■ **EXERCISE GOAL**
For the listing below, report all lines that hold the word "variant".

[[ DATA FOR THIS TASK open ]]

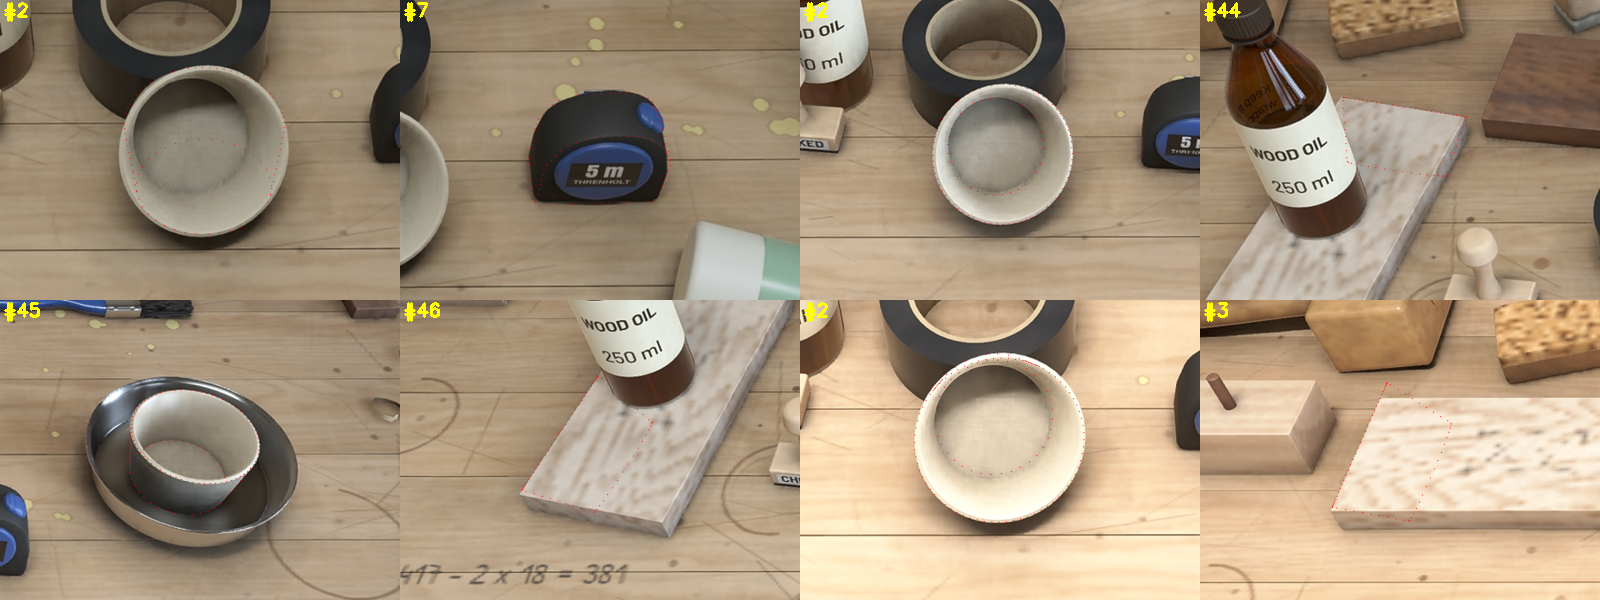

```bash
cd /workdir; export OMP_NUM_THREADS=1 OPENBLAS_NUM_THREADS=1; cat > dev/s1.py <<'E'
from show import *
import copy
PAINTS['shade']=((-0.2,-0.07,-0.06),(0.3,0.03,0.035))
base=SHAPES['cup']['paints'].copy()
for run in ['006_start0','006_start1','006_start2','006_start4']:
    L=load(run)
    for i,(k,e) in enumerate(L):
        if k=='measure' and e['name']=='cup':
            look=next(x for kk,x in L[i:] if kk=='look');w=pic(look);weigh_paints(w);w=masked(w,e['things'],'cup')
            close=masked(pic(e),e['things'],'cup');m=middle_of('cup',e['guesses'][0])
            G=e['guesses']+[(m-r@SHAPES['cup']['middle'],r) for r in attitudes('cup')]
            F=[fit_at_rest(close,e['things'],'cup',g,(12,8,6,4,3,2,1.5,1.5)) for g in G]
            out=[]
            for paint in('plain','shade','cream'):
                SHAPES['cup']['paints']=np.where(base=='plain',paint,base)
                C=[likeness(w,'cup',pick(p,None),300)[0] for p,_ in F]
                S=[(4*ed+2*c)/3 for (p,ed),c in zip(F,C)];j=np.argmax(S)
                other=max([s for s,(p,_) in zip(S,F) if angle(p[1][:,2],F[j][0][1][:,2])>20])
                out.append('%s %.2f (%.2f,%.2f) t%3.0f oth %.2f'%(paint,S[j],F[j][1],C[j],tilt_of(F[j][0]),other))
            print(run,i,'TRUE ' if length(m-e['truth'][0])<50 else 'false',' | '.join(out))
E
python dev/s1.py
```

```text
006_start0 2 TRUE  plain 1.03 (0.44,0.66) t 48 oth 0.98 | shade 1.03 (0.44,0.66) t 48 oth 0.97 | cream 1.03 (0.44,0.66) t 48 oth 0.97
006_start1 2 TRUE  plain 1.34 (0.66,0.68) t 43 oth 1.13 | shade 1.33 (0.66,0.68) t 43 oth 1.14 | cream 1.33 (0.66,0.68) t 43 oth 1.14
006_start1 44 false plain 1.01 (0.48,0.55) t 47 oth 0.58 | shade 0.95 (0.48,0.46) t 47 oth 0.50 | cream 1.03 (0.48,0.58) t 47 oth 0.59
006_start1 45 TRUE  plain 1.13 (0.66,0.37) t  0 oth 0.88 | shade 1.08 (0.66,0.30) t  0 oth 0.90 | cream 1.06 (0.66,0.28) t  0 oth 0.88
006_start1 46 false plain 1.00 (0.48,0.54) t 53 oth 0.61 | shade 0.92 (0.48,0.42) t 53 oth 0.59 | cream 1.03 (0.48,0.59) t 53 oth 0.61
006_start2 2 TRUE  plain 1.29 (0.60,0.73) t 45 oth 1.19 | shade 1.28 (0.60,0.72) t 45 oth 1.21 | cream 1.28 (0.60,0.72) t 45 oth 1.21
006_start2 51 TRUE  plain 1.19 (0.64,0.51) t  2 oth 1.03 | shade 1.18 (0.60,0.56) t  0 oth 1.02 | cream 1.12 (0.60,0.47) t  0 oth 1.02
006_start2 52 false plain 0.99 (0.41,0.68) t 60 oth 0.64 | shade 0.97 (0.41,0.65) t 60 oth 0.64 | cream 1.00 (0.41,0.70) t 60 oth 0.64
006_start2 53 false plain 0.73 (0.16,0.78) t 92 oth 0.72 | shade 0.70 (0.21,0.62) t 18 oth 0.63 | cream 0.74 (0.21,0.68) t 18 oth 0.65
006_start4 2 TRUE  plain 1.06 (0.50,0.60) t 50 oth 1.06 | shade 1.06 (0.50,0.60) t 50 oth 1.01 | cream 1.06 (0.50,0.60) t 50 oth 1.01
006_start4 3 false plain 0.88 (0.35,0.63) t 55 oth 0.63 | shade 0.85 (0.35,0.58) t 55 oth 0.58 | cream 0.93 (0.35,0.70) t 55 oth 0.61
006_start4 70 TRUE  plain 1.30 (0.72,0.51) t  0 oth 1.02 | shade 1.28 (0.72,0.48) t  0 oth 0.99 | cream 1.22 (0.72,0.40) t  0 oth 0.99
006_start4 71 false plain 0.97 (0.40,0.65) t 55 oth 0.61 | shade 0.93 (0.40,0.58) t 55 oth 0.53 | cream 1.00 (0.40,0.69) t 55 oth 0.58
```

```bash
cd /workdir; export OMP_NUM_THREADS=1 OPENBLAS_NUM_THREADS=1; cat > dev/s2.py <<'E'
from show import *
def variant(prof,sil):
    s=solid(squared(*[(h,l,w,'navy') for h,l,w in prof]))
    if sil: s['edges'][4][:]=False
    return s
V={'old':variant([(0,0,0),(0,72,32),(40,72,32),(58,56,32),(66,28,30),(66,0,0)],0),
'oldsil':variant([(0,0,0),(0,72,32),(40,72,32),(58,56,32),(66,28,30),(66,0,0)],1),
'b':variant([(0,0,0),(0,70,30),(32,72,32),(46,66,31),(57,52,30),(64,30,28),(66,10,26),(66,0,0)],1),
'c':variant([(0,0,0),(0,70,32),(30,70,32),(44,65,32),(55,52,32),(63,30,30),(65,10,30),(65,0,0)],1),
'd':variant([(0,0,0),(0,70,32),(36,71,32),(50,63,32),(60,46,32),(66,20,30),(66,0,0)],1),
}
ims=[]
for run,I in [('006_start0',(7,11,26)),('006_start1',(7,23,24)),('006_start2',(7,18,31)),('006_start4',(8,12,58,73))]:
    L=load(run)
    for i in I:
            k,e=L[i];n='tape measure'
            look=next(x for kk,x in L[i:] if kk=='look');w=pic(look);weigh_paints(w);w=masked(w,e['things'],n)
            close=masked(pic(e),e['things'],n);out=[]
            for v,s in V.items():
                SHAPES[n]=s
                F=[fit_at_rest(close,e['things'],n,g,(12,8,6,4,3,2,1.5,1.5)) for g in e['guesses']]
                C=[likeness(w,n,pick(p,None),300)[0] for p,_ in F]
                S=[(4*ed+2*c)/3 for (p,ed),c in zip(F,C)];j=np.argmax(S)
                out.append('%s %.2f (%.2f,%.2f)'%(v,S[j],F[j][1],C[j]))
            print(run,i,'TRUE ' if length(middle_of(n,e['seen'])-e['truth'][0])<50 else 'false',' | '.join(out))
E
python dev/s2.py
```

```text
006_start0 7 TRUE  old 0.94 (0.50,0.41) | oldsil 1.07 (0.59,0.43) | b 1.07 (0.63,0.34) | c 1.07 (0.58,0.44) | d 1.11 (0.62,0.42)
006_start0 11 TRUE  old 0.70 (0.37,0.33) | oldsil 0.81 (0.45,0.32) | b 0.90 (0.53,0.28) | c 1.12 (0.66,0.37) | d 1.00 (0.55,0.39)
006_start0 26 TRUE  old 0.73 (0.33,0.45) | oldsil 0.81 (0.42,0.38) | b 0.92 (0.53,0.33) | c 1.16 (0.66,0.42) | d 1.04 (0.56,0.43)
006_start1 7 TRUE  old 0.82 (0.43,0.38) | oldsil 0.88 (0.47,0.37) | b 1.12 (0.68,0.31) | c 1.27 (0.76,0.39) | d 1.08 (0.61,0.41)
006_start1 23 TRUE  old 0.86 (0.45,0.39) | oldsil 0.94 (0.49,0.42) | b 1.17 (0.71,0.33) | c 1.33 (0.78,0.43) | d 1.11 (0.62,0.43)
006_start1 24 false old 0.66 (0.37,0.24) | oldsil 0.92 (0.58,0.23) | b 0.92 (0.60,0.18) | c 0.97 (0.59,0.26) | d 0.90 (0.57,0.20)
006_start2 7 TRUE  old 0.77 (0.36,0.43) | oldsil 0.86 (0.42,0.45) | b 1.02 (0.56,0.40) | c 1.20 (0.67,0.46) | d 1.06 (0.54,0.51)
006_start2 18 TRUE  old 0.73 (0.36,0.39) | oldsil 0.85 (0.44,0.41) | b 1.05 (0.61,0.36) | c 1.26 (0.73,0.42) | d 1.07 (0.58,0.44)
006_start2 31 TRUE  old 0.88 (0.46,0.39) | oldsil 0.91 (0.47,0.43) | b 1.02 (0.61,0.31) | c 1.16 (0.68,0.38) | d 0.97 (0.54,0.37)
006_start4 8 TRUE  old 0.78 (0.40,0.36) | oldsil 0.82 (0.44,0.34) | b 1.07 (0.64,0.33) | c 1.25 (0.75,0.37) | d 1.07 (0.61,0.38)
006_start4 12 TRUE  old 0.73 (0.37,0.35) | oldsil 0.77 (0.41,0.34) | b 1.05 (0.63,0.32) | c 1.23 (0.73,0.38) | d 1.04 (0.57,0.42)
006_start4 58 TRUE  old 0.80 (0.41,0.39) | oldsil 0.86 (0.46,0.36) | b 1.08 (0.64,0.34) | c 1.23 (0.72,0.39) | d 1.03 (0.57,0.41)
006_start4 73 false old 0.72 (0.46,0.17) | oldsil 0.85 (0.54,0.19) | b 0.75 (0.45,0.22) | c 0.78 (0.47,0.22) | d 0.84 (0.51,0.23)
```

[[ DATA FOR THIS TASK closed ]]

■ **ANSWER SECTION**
def variant(prof,sil):
V={'old':variant([(0,0,0),(0,72,32),(40,72,32),(58,56,32),(66,28,30),(66,0,0)],0),
'oldsil':variant([(0,0,0),(0,72,32),(40,72,32),(58,56,32),(66,28,30),(66,0,0)],1),
'b':variant([(0,0,0),(0,70,30),(32,72,32),(46,66,31),(57,52,30),(64,30,28),(66,10,26),(66,0,0)],1),
'c':variant([(0,0,0),(0,70,32),(30,70,32),(44,65,32),(55,52,32),(63,30,30),(65,10,30),(65,0,0)],1),
'd':variant([(0,0,0),(0,70,32),(36,71,32),(50,63,32),(60,46,32),(66,20,30),(66,0,0)],1),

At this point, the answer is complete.